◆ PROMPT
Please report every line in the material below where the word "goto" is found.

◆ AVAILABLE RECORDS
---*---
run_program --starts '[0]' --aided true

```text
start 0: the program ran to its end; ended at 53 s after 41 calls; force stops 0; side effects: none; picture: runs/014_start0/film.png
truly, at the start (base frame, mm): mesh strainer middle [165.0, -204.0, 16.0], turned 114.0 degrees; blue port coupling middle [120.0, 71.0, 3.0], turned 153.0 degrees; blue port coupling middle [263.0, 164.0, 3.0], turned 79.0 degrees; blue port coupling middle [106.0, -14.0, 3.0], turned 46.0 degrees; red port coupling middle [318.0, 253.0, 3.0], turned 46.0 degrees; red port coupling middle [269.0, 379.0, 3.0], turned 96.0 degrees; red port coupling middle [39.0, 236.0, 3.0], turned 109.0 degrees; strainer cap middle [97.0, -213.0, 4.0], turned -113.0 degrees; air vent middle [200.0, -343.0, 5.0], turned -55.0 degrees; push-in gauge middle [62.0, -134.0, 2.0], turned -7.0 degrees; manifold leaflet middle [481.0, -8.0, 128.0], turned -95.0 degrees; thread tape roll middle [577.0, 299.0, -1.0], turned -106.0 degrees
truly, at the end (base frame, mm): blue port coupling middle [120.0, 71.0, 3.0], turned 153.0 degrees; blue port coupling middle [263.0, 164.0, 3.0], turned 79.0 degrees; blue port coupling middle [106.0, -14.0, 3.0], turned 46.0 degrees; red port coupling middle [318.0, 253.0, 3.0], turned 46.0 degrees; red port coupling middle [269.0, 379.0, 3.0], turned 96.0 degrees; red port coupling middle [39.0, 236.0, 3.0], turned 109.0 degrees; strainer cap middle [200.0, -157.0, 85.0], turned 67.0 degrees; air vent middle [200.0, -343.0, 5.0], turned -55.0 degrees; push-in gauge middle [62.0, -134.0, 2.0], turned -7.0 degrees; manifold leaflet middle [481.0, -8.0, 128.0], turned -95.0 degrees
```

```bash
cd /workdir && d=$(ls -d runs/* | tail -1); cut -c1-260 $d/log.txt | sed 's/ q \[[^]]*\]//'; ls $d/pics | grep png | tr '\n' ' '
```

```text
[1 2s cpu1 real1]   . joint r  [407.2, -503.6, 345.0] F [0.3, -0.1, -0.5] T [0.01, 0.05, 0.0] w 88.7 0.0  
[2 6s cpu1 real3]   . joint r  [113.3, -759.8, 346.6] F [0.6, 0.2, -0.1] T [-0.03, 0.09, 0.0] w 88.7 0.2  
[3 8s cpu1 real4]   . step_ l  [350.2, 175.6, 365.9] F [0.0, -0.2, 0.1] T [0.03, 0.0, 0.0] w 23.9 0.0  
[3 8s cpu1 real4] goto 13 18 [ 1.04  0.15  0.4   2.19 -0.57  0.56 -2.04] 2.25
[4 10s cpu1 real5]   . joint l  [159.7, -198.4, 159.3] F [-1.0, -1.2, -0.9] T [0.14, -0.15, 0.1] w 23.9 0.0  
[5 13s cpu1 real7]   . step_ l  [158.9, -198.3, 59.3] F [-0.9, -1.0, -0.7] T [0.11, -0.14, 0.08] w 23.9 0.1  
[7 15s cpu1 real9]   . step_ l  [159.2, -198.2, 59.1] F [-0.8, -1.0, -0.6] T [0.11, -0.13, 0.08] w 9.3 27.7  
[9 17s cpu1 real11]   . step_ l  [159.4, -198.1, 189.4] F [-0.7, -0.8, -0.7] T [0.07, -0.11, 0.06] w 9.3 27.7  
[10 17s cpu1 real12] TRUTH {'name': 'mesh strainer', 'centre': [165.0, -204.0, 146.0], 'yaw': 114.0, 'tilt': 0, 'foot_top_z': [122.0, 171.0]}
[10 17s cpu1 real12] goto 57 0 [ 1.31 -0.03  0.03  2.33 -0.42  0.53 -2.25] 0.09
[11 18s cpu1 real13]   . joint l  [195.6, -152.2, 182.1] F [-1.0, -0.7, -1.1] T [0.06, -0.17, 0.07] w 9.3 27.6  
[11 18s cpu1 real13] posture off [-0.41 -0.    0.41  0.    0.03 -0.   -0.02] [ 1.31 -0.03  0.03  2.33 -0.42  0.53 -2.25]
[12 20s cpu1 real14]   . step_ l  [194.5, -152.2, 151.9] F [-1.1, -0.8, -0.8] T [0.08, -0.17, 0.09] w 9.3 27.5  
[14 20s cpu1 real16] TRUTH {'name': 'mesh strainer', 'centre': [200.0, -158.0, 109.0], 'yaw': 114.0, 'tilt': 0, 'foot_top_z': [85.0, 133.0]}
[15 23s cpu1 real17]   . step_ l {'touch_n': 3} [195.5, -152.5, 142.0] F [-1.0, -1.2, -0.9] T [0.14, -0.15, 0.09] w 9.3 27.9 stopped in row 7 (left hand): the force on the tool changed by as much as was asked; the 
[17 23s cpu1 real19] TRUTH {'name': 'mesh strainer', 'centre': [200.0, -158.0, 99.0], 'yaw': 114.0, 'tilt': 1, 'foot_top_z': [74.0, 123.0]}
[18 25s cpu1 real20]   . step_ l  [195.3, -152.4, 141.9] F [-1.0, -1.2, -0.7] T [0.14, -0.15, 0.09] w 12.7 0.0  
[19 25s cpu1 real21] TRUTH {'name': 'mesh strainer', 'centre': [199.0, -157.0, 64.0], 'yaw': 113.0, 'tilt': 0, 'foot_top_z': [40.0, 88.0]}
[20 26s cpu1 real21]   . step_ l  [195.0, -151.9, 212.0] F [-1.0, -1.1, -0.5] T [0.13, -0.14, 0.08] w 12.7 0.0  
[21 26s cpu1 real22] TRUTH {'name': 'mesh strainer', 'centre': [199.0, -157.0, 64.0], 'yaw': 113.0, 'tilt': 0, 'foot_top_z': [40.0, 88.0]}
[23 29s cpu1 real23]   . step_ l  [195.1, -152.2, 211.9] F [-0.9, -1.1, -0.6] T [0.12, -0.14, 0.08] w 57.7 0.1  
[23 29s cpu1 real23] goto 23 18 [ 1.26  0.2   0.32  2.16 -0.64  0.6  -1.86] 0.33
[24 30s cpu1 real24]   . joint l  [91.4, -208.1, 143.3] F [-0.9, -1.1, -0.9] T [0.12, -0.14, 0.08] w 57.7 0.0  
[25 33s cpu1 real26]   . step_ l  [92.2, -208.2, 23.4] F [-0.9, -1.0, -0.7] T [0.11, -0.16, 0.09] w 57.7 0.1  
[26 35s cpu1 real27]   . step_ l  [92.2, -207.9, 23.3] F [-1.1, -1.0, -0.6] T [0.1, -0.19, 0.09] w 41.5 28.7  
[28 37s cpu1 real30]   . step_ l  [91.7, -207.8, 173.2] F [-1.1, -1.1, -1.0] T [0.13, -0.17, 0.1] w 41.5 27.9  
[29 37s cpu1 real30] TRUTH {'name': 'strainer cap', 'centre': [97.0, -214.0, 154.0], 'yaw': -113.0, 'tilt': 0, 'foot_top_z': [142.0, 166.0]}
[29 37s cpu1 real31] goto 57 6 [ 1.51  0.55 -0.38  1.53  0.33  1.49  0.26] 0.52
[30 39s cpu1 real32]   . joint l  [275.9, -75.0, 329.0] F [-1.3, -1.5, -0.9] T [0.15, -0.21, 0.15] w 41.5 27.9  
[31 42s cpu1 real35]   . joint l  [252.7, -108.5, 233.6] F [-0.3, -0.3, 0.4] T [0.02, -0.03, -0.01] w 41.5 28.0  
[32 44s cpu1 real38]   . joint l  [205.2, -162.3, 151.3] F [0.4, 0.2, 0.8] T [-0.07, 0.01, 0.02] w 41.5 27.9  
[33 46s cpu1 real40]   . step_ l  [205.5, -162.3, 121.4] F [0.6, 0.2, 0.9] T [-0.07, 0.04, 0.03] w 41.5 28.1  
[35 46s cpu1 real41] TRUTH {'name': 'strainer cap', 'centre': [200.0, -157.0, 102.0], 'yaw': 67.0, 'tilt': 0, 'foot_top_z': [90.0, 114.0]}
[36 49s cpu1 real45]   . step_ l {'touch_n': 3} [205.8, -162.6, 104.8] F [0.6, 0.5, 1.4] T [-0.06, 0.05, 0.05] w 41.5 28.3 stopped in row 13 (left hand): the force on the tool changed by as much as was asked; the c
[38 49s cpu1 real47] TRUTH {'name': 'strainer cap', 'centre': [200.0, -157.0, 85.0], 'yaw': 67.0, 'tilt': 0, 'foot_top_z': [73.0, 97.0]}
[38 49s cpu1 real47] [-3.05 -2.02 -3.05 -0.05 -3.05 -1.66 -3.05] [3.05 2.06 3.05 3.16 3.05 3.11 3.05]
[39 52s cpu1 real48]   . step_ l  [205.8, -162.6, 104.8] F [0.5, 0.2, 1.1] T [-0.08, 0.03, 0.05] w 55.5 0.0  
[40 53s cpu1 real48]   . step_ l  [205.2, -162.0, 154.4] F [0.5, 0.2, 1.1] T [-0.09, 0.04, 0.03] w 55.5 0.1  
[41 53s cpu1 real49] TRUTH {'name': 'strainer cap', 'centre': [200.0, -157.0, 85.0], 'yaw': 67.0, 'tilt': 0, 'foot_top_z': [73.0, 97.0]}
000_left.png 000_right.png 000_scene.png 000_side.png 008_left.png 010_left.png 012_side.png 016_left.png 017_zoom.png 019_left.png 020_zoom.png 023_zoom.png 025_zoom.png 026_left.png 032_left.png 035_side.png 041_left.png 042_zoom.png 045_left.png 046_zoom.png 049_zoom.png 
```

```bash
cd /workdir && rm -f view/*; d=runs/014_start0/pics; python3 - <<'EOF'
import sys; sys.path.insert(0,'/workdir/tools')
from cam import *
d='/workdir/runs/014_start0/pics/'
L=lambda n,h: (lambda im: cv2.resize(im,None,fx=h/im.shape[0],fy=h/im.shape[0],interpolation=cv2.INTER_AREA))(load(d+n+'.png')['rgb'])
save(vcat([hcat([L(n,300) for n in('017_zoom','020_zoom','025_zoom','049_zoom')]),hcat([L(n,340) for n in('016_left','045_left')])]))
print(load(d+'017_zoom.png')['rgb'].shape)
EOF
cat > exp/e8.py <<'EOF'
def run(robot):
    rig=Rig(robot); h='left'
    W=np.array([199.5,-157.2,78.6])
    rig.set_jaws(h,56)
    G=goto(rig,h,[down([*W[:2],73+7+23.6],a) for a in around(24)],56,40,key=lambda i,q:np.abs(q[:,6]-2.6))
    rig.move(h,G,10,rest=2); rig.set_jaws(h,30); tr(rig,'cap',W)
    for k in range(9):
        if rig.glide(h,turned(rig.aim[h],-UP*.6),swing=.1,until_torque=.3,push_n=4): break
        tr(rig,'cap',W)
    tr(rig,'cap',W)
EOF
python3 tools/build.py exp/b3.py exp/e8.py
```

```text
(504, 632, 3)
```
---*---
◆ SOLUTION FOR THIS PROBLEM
[3 8s cpu1 real4] goto 13 18 [ 1.04  0.15  0.4   2.19 -0.57  0.56 -2.04] 2.25
[10 17s cpu1 real12] goto 57 0 [ 1.31 -0.03  0.03  2.33 -0.42  0.53 -2.25] 0.09
[23 29s cpu1 real23] goto 23 18 [ 1.26  0.2   0.32  2.16 -0.64  0.6  -1.86] 0.33
[29 37s cpu1 real31] goto 57 6 [ 1.51  0.55 -0.38  1.53  0.33  1.49  0.26] 0.52
    G=goto(rig,h,[down([*W[:2],73+7+23.6],a) for a in around(24)],56,40,key=lambda i,q:np.abs(q[:,6]-2.6))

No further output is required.